Milan's hospitality and food sector posted its strongest first-half hiring numbers in at least five years, with job listings in the city's restaurant, hotel and catering segments up roughly 34 percent compared to the same period in 2025, according to data compiled by the Milanese employment consultancy Randstad Italia. The growth is concentrated in the Navigli district and the expanding Porta Nuova corridor, where a wave of new openings has created acute pressure on a talent pool that operators say was already stretched thin coming out of the pandemic.
The timing matters. Milan is mid-cycle in a multi-year tourism and business-travel recovery, and the city's reputation as a global design and fashion capital continues to pull high-spending visitors who expect polished service. Hotel occupancy rates in the centre averaged 81 percent through May and June 2026, according to STR Global figures shared with trade body Federalberghi Milano. Restaurateurs who spent 2023 and 2024 rebuilding menus and refitting dining rooms are now competing ferociously for the floor staff, sommeliers and kitchen managers needed to actually run those rooms.
Where the Pressure Is Felt
Two institutions illustrate the squeeze. ALMA, the international school of Italian cuisine based in Colorno but with strong placement pipelines into Milan, says demand from Milanese employers for its graduates jumped 28 percent year-on-year in the first quarter of 2026. The school has expanded its advanced sommelier and restaurant-management programs but cannot move fast enough to meet requests. Meanwhile, Fondazione Turismo per Roma — often cited by Milan operators as a benchmark for structured workforce development — has been approached by at least three Milanese hotel groups seeking to adapt similar public-private training models for Lombardy, according to industry sources familiar with the discussions.
On the ground in Brera, independent restaurant owners report that a qualified head pastry chef now commands a starting salary of between €38,000 and €45,000 annually, up from a range closer to €30,000 to €36,000 two years ago. Front-of-house managers at mid-tier trattorias along Corso Como are being recruited with signing bonuses — a practice almost unheard of in Milanese hospitality before 2025. Two new hotel properties slated to open before year-end on Via Tortona, in the design district near the former Ansaldo workshops, have been advertising kitchen supervisor roles since March without filling them.
What Employers Are Actually Doing
Several operators have stopped waiting for the formal training pipeline to catch up.

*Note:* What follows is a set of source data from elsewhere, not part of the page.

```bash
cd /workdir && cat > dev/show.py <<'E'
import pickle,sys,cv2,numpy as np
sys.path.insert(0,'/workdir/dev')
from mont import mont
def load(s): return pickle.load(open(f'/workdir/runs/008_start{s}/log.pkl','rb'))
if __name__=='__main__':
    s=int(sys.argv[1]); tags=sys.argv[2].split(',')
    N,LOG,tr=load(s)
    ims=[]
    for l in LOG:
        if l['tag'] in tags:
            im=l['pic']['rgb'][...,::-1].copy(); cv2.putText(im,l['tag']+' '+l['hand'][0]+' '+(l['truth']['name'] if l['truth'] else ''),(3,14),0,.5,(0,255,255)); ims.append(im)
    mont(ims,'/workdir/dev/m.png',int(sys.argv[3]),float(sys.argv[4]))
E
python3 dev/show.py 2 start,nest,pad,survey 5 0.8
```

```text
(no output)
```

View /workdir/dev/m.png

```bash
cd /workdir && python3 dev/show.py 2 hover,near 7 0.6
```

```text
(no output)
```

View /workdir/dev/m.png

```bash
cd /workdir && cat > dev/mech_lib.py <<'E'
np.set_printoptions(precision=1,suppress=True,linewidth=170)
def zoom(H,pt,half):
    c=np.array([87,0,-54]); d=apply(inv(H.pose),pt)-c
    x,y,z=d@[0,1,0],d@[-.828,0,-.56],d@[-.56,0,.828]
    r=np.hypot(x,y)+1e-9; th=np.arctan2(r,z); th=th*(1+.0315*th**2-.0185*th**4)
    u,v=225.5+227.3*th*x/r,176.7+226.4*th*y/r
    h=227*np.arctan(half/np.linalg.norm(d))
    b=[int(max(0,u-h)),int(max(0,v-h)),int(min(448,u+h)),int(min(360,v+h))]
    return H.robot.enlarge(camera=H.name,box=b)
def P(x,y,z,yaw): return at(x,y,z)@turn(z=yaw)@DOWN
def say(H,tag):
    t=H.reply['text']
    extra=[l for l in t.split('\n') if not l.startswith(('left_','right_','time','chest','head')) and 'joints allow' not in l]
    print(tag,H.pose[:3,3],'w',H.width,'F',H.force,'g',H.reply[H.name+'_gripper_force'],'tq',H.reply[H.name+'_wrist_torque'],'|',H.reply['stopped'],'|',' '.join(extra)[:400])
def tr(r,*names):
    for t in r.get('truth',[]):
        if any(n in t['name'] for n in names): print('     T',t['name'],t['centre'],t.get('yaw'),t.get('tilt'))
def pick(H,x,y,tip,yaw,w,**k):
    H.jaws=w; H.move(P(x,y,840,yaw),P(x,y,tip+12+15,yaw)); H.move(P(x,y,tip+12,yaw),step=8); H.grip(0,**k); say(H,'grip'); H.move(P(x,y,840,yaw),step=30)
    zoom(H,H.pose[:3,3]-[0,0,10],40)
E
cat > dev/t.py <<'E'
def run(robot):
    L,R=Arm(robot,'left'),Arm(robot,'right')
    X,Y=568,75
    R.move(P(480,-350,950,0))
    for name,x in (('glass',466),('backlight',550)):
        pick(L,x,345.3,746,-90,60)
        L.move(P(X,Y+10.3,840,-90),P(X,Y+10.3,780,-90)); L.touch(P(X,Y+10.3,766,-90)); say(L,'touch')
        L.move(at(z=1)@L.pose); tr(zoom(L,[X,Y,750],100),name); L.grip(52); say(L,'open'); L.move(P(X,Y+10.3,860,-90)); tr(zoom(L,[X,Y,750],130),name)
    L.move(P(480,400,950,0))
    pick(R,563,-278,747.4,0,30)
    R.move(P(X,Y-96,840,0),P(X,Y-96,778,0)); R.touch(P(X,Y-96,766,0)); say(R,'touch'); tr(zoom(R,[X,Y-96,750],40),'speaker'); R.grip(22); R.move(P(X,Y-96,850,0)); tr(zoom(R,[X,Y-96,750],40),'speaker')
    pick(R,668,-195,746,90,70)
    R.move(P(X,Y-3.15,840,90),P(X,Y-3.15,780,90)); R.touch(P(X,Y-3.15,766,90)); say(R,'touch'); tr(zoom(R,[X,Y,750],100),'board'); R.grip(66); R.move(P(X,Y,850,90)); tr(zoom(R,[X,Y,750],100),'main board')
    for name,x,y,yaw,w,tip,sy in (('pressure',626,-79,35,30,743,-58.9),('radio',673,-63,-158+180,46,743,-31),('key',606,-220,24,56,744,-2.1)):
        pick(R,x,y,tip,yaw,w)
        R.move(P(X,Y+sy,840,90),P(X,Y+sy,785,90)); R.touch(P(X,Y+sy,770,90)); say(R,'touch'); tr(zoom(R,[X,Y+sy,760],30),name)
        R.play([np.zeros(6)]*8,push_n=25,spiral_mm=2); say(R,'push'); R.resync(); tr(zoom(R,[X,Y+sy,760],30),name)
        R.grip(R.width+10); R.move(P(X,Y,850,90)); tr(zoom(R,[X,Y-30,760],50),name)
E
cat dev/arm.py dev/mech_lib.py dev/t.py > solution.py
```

Gruppo Terrazza, which runs four venues including a rooftop bar on Piazza della Repubblica, launched an in-house apprenticeship scheme in January 2026, partnering with the Istituto Alberghiero Carlo Porta in the Città Studi neighbourhood to run eight-week rotational placements. The program graduated its first cohort of 22 trainees in May; the group has already retained 17 of them on contracts. Other restaurant groups have begun recruiting in Valencia and Lisbon, cities with strong hospitality-school output, offering relocation packages of up to €3,000.
The city's labour office, the Centro per l'Impiego di Milano based in Via Soderini, recorded hospitality as the single fastest-growing category of job registrations in the second quarter of 2026, overtaking logistics for the first time since 2019. Lombardy's regional government has signalled it will extend the Dote Lavoro voucher scheme — which subsidises training costs for small employers — through at least the first quarter of 2027, giving independent restaurateurs a concrete tool to fund upskilling without bearing the full cost.
For workers, the leverage is real and the moment to use it is now. Candidates with certified HACCP qualifications and even basic conversational English are receiving multiple offers within days of posting CVs on platforms like InfoJobs and Jobby. For employers, the calculation is harder: invest in training partnerships and retention schemes before summer 2027 World Cup-related tourism — expected to funnel tens of thousands of football visitors through northern Italy — or face a staffing crisis at precisely the worst moment. The sector has about twelve months to build the bench depth it needs.